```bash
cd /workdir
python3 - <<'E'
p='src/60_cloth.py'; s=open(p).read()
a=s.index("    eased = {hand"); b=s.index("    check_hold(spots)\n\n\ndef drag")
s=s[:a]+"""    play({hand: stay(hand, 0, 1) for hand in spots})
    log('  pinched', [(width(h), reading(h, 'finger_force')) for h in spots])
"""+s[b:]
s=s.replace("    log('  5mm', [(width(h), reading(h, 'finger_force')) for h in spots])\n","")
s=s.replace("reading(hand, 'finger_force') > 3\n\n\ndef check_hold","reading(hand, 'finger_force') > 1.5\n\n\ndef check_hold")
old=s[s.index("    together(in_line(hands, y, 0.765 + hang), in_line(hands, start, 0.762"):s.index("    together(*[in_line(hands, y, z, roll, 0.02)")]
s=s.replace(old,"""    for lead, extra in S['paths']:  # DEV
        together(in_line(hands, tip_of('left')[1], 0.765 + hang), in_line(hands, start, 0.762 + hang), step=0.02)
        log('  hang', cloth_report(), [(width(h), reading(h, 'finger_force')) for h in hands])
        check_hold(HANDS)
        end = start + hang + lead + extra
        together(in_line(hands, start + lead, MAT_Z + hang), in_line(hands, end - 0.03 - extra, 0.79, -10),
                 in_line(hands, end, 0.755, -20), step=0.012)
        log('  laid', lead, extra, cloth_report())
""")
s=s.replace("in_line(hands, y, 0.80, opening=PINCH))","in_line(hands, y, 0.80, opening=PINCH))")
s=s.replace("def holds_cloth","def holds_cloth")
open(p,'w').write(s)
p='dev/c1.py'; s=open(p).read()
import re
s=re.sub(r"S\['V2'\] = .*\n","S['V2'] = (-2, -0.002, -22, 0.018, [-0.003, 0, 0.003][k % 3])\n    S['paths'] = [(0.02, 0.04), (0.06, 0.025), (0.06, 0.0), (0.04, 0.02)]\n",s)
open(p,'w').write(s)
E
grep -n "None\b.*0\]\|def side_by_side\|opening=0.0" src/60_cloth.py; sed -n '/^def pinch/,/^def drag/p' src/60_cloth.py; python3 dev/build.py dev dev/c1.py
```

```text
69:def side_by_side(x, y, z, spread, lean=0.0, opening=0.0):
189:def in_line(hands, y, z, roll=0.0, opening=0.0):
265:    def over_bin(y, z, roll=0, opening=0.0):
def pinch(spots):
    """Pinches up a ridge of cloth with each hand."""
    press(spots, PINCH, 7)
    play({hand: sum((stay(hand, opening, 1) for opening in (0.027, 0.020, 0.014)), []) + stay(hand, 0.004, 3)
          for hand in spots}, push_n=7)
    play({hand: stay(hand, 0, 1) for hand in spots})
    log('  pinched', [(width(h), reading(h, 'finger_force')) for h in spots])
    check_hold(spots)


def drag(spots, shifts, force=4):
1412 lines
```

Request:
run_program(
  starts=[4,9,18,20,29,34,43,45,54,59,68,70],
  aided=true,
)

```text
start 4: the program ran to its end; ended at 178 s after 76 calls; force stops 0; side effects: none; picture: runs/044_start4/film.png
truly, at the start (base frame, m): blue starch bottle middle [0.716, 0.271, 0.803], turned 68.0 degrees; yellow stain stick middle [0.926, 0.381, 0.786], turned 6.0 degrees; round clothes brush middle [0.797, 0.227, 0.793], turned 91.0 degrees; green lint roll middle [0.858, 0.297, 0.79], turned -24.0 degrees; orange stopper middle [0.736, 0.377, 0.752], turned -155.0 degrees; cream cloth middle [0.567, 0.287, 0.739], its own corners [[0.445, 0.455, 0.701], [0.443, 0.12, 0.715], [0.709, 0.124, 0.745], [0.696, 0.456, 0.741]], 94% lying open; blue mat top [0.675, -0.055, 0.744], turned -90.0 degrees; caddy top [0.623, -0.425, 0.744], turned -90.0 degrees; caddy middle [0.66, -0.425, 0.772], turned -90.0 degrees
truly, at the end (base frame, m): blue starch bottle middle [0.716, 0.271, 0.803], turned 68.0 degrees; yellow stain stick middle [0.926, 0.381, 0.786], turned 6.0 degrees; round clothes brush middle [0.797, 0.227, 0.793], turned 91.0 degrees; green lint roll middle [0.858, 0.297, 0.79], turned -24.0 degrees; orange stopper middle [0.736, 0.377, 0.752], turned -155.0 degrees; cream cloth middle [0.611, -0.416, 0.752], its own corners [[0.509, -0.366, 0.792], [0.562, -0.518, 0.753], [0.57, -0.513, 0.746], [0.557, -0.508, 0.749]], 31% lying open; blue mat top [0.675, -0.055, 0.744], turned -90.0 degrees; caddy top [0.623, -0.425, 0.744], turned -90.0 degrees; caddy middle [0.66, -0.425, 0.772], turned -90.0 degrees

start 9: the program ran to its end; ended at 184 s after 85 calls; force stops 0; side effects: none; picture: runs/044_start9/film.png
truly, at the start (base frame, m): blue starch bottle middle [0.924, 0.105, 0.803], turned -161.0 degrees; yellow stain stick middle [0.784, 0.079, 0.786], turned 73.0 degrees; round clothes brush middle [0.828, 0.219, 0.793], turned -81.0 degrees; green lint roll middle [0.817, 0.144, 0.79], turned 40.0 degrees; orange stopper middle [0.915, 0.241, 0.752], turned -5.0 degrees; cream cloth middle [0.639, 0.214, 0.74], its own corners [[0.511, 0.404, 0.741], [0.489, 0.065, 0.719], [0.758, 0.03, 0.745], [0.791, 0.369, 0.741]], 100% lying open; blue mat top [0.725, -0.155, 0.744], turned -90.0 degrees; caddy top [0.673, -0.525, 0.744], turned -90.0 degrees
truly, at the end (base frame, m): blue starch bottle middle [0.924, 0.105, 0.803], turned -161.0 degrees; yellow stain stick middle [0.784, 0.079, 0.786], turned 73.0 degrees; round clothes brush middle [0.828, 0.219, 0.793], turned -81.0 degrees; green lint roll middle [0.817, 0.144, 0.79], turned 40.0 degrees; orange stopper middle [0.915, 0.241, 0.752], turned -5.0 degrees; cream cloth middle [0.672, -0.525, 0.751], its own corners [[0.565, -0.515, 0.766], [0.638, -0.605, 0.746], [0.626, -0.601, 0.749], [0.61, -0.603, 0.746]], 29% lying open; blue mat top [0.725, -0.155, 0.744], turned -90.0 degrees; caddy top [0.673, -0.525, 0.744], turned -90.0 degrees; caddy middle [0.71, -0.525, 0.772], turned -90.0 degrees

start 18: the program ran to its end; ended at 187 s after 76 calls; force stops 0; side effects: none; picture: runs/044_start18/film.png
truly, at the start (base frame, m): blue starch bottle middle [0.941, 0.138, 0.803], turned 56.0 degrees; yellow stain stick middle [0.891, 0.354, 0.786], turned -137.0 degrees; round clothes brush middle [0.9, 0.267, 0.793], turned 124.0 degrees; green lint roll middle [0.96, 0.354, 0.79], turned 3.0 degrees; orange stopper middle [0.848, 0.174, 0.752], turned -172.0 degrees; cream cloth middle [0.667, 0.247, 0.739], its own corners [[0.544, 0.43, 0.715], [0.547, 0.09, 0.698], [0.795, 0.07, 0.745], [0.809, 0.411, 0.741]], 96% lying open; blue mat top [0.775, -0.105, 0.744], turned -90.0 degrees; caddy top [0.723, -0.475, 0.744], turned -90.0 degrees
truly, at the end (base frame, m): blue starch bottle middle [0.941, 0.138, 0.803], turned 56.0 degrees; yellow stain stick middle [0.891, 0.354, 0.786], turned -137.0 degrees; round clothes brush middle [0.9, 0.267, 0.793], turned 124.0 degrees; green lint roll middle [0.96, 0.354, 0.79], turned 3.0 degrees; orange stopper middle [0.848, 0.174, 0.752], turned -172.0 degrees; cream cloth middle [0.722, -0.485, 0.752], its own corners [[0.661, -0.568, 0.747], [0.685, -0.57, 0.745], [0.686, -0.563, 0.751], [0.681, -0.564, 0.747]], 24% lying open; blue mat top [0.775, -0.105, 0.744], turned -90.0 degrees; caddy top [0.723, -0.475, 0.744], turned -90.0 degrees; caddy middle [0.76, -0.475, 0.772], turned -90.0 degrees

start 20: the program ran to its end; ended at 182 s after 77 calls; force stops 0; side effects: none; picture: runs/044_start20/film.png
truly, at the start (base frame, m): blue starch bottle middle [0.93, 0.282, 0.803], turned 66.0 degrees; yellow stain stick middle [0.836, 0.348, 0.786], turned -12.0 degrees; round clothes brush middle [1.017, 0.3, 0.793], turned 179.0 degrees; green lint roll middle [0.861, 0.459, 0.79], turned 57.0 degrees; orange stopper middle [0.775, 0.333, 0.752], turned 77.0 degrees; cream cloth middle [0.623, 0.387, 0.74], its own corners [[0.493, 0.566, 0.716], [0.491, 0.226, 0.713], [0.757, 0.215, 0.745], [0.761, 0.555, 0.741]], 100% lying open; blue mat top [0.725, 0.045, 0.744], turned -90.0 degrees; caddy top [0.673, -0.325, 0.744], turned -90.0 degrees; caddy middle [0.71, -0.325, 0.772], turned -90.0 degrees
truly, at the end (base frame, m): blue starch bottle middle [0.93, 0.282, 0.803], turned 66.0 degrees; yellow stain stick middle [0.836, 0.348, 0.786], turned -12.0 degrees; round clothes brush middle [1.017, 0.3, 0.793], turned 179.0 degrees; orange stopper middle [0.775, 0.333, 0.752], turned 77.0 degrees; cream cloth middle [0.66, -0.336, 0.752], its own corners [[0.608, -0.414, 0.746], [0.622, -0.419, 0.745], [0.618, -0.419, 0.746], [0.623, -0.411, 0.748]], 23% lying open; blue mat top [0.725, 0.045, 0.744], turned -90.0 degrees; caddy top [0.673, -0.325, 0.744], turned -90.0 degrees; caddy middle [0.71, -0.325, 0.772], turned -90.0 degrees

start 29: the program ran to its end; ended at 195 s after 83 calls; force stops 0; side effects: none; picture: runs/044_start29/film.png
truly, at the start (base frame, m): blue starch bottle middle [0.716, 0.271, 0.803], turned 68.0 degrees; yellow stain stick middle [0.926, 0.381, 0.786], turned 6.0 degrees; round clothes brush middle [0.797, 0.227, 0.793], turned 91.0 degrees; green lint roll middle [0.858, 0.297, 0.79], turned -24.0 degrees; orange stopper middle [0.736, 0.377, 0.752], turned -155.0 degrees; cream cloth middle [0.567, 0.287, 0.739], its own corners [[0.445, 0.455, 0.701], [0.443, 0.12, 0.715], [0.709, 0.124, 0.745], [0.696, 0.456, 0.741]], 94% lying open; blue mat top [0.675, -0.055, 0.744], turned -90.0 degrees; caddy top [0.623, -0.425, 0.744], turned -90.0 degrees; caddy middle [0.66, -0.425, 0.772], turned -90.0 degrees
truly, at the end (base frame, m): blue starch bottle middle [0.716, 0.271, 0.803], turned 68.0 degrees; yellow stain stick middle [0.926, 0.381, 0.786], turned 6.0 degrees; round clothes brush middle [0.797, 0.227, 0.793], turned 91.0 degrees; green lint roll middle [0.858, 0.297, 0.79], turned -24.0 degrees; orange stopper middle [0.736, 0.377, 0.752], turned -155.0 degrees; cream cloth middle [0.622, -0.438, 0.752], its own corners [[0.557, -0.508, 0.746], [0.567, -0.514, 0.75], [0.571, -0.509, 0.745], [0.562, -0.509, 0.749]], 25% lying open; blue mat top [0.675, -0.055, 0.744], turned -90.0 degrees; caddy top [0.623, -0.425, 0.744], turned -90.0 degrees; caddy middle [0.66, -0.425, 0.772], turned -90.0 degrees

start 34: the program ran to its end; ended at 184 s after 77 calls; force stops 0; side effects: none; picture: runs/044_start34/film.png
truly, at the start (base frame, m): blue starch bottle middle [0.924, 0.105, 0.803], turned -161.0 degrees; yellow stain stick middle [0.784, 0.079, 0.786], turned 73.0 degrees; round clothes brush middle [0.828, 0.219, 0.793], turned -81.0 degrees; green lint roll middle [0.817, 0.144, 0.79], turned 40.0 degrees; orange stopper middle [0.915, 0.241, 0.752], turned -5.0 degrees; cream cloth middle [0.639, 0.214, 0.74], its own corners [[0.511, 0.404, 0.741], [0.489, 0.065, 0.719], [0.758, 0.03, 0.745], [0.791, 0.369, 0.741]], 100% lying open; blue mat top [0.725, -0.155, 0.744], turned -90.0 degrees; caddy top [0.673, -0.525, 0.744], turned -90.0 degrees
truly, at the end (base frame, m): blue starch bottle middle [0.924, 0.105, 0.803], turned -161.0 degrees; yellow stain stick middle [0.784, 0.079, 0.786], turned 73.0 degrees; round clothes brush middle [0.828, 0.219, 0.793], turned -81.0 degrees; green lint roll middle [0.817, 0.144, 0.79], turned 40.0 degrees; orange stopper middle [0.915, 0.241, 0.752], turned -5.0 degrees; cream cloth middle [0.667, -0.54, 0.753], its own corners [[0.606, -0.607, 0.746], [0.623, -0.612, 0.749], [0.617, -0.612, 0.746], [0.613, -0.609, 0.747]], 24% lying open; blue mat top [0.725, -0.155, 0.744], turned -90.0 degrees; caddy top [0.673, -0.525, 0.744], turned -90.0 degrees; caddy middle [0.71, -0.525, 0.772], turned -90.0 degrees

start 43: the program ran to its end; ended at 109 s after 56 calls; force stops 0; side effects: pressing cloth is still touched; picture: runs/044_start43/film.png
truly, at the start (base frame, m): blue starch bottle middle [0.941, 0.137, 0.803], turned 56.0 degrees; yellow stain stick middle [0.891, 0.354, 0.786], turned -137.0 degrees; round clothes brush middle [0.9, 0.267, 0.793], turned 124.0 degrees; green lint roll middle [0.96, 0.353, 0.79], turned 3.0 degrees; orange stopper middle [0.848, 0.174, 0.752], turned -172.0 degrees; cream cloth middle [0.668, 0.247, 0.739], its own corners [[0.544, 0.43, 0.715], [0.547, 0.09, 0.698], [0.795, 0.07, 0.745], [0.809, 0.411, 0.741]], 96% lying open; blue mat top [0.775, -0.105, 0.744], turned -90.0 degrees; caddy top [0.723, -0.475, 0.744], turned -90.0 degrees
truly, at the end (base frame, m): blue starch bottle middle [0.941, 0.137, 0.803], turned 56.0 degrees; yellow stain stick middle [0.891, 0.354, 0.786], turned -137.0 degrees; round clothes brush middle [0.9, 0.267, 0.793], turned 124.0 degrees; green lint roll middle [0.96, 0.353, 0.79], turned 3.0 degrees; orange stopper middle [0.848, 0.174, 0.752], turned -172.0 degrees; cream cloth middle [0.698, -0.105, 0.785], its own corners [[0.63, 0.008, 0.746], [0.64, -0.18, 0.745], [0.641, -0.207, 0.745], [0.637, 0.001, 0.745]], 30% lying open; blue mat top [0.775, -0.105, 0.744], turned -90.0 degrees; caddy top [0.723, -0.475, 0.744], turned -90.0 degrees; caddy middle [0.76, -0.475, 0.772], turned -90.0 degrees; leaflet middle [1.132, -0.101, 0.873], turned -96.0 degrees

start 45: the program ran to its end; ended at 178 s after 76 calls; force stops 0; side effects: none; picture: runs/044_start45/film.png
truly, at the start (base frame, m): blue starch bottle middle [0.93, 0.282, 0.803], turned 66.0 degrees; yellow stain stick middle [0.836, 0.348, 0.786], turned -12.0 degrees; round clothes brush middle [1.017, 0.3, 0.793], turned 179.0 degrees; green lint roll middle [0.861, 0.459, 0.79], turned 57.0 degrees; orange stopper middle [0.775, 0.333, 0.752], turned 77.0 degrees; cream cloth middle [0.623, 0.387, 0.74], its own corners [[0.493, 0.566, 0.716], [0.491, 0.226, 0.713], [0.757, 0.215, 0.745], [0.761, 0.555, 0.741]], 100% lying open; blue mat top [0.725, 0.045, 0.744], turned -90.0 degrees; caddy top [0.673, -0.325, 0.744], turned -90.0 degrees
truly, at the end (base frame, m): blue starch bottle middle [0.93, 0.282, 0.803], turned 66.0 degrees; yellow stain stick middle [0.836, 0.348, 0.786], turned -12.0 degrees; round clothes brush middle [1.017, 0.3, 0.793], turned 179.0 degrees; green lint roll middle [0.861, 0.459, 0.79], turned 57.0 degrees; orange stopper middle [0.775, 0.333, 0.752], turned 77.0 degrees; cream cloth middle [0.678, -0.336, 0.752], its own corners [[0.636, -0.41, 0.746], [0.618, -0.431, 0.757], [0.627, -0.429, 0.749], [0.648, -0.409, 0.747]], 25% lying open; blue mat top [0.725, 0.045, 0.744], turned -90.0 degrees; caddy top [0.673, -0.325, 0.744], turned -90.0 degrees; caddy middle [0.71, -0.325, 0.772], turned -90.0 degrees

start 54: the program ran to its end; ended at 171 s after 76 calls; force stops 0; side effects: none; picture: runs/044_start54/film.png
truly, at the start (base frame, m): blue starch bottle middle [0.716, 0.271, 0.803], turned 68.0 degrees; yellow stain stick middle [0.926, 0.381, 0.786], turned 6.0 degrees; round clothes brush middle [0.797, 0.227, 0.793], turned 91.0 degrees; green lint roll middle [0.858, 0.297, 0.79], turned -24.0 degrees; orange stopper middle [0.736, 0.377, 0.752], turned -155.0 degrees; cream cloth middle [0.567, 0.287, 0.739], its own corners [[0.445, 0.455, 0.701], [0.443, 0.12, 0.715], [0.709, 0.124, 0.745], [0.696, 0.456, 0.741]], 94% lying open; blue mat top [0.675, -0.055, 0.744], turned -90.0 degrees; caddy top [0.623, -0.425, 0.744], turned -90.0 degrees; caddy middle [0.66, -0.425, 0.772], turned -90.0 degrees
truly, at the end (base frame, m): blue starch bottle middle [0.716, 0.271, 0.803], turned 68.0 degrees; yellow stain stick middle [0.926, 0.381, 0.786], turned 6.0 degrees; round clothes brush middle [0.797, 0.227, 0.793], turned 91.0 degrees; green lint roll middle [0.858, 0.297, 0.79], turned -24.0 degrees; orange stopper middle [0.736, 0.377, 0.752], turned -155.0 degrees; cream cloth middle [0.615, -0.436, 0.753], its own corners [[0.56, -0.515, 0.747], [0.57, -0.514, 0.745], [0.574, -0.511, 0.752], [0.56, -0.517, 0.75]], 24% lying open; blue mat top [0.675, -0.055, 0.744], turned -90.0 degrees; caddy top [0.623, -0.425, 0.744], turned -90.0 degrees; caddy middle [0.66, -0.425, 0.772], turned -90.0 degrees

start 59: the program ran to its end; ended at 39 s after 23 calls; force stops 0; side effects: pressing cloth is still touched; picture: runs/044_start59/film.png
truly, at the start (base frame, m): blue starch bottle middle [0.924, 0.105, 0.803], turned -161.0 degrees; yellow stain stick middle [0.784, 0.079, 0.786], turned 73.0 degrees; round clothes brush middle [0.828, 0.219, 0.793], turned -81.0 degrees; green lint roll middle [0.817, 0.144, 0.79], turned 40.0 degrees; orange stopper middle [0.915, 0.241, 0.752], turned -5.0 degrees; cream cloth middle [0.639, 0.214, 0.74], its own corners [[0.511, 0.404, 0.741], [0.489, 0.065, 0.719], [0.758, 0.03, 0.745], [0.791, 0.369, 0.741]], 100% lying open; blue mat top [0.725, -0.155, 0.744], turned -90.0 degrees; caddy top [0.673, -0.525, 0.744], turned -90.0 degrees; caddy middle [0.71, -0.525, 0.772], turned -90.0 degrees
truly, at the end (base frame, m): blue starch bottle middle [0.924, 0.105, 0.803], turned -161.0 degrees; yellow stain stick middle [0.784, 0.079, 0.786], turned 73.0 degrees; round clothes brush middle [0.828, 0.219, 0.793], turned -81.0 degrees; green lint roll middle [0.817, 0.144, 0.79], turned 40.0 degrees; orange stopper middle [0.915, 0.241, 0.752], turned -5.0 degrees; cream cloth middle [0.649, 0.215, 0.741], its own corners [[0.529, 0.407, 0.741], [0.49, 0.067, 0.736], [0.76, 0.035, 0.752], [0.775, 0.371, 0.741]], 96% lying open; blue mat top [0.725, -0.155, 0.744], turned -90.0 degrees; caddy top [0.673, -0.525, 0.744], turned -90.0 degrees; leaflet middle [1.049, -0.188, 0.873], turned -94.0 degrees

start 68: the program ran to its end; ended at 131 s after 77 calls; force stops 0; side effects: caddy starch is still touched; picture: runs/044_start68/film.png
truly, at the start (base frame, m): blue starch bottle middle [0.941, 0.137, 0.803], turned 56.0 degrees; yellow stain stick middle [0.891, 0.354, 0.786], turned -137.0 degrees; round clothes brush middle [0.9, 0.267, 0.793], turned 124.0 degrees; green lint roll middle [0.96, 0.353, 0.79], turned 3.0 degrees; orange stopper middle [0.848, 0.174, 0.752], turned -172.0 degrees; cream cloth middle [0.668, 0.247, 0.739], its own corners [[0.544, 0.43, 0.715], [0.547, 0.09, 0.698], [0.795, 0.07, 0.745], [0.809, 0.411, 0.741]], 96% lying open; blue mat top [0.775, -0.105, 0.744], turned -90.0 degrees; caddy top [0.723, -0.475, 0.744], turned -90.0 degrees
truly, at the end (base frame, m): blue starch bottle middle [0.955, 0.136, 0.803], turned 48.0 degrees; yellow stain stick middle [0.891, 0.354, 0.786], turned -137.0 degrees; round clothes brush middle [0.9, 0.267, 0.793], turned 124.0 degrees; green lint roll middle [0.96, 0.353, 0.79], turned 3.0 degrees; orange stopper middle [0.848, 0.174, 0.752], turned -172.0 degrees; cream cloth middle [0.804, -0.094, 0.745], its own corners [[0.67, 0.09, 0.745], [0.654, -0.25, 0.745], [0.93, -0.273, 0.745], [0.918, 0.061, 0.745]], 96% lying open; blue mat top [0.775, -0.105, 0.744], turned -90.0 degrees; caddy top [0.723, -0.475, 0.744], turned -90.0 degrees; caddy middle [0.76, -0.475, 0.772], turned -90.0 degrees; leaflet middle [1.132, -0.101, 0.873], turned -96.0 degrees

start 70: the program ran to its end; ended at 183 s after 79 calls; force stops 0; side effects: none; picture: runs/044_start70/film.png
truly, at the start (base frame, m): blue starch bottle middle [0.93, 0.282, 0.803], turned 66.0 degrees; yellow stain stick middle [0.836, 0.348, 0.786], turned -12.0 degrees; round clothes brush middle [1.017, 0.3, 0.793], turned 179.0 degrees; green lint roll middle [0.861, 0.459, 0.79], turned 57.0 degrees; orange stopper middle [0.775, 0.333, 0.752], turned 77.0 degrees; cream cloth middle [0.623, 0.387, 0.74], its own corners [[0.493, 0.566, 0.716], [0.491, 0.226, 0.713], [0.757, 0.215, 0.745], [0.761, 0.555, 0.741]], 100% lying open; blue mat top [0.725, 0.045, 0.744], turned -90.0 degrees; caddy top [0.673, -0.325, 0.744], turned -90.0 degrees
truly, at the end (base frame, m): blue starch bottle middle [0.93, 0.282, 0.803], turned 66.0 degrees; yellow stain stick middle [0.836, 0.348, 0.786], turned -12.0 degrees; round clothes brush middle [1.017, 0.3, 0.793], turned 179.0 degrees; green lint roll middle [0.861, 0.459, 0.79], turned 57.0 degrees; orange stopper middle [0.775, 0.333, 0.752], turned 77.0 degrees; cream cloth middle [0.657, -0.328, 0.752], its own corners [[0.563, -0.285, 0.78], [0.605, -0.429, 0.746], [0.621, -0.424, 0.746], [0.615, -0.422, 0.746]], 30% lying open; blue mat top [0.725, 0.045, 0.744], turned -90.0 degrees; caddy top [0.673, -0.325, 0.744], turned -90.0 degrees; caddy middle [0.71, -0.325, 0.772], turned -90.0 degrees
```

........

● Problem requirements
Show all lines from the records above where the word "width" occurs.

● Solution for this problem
    log('  pinched', [(width(h), reading(h, 'finger_force')) for h in spots])
s=s.replace("    log('  5mm', [(width(h), reading(h, 'finger_force')) for h in spots])\n","")
        log('  hang', cloth_report(), [(width(h), reading(h, 'finger_force')) for h in hands])
    log('  pinched', [(width(h), reading(h, 'finger_force')) for h in spots])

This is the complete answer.